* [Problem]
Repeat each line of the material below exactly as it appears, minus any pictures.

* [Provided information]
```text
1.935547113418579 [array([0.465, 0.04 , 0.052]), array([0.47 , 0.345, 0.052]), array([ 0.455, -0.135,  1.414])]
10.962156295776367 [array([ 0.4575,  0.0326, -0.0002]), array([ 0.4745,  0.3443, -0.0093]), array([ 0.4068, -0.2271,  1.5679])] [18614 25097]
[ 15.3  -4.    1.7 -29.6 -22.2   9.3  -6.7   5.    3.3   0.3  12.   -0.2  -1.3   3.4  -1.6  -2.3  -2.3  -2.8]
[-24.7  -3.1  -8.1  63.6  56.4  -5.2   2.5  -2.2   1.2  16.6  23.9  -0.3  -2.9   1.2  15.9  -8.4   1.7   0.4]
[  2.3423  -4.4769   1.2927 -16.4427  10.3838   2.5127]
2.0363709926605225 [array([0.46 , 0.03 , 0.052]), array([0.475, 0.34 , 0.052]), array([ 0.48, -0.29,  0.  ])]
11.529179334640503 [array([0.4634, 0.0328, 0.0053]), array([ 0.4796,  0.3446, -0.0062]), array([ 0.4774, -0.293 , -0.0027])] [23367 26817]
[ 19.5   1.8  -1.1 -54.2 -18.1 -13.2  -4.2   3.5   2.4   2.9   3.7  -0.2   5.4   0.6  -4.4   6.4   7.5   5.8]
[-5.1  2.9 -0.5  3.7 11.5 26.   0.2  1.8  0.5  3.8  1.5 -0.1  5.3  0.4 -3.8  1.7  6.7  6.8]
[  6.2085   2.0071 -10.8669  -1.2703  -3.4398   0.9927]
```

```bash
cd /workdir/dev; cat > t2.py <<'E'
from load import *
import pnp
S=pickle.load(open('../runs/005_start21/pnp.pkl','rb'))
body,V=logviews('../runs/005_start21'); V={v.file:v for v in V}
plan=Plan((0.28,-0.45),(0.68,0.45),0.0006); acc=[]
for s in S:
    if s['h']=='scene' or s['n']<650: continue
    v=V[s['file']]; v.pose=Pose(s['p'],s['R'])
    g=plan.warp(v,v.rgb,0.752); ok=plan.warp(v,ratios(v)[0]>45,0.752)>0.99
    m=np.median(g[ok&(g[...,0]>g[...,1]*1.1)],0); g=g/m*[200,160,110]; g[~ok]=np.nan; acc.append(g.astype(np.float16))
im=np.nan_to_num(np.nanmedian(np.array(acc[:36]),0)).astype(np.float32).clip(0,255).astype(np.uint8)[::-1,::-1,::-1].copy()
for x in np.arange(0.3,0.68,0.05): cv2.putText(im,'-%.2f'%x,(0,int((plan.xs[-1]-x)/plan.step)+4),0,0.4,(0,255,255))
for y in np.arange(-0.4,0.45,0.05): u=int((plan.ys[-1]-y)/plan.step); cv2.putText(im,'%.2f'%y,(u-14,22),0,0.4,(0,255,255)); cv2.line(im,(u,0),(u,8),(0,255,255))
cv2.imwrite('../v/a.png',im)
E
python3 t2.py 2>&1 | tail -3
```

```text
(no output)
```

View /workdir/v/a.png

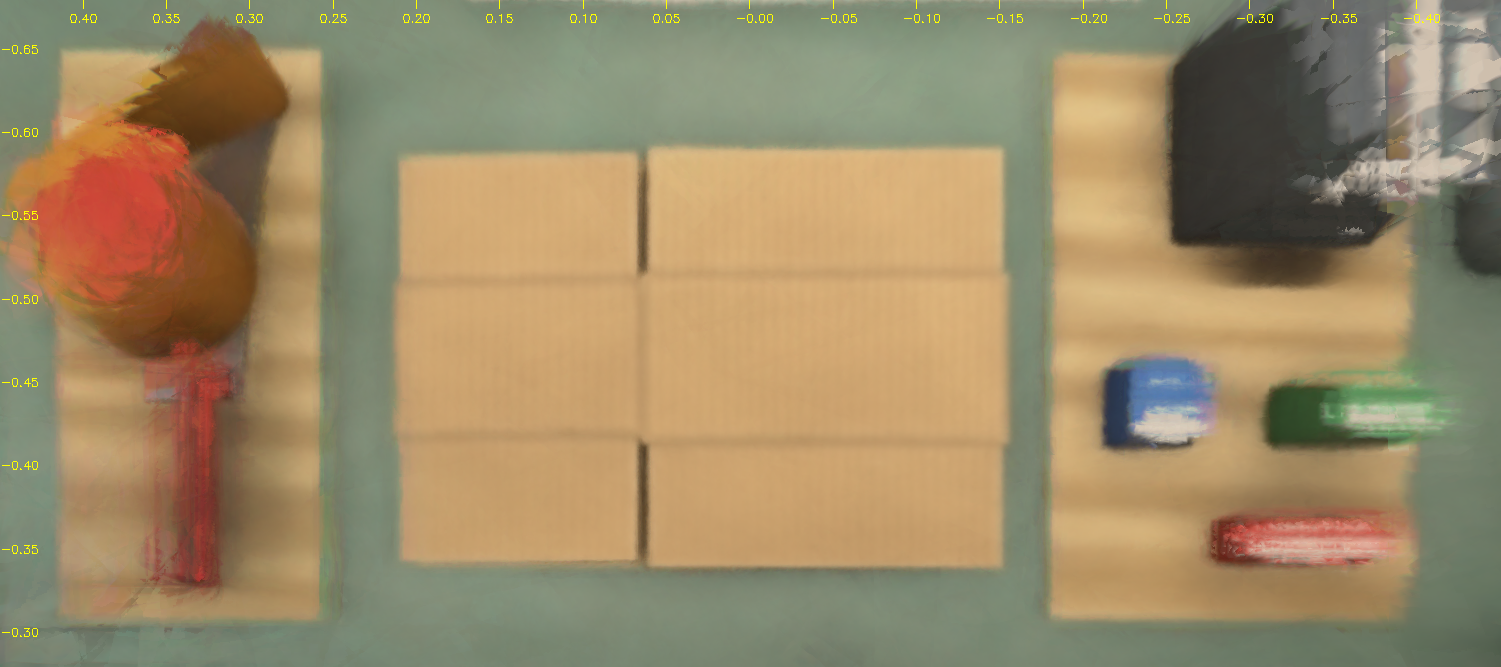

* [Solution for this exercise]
```text
1.935547113418579 [array([0.465, 0.04 , 0.052]), array([0.47 , 0.345, 0.052]), array([ 0.455, -0.135,  1.414])]
10.962156295776367 [array([ 0.4575,  0.0326, -0.0002]), array([ 0.4745,  0.3443, -0.0093]), array([ 0.4068, -0.2271,  1.5679])] [18614 25097]
[ 15.3  -4.    1.7 -29.6 -22.2   9.3  -6.7   5.    3.3   0.3  12.   -0.2  -1.3   3.4  -1.6  -2.3  -2.3  -2.8]
[-24.7  -3.1  -8.1  63.6  56.4  -5.2   2.5  -2.2   1.2  16.6  23.9  -0.3  -2.9   1.2  15.9  -8.4   1.7   0.4]
[  2.3423  -4.4769   1.2927 -16.4427  10.3838   2.5127]
2.0363709926605225 [array([0.46 , 0.03 , 0.052]), array([0.475, 0.34 , 0.052]), array([ 0.48, -0.29,  0.  ])]
11.529179334640503 [array([0.4634, 0.0328, 0.0053]), array([ 0.4796,  0.3446, -0.0062]), array([ 0.4774, -0.293 , -0.0027])] [23367 26817]
[ 19.5   1.8  -1.1 -54.2 -18.1 -13.2  -4.2   3.5   2.4   2.9   3.7  -0.2   5.4   0.6  -4.4   6.4   7.5   5.8]
[-5.1  2.9 -0.5  3.7 11.5 26.   0.2  1.8  0.5  3.8  1.5 -0.1  5.3  0.4 -3.8  1.7  6.7  6.8]
[  6.2085   2.0071 -10.8669  -1.2703  -3.4398   0.9927]
```

```bash
cd /workdir/dev; cat > t2.py <<'E'
from load import *
import pnp
S=pickle.load(open('../runs/005_start21/pnp.pkl','rb'))
body,V=logviews('../runs/005_start21'); V={v.file:v for v in V}
plan=Plan((0.28,-0.45),(0.68,0.45),0.0006); acc=[]
for s in S:
    if s['h']=='scene' or s['n']<650: continue
    v=V[s['file']]; v.pose=Pose(s['p'],s['R'])
    g=plan.warp(v,v.rgb,0.752); ok=plan.warp(v,ratios(v)[0]>45,0.752)>0.99
    m=np.median(g[ok&(g[...,0]>g[...,1]*1.1)],0); g=g/m*[200,160,110]; g[~ok]=np.nan; acc.append(g.astype(np.float16))
im=np.nan_to_num(np.nanmedian(np.array(acc[:36]),0)).astype(np.float32).clip(0,255).astype(np.uint8)[::-1,::-1,::-1].copy()
for x in np.arange(0.3,0.68,0.05): cv2.putText(im,'-%.2f'%x,(0,int((plan.xs[-1]-x)/plan.step)+4),0,0.4,(0,255,255))
for y in np.arange(-0.4,0.45,0.05): u=int((plan.ys[-1]-y)/plan.step); cv2.putText(im,'%.2f'%y,(u-14,22),0,0.4,(0,255,255)); cv2.line(im,(u,0),(u,8),(0,255,255))
cv2.imwrite('../v/a.png',im)
E
python3 t2.py 2>&1 | tail -3
```

```text
(no output)
```

View /workdir/v/a.png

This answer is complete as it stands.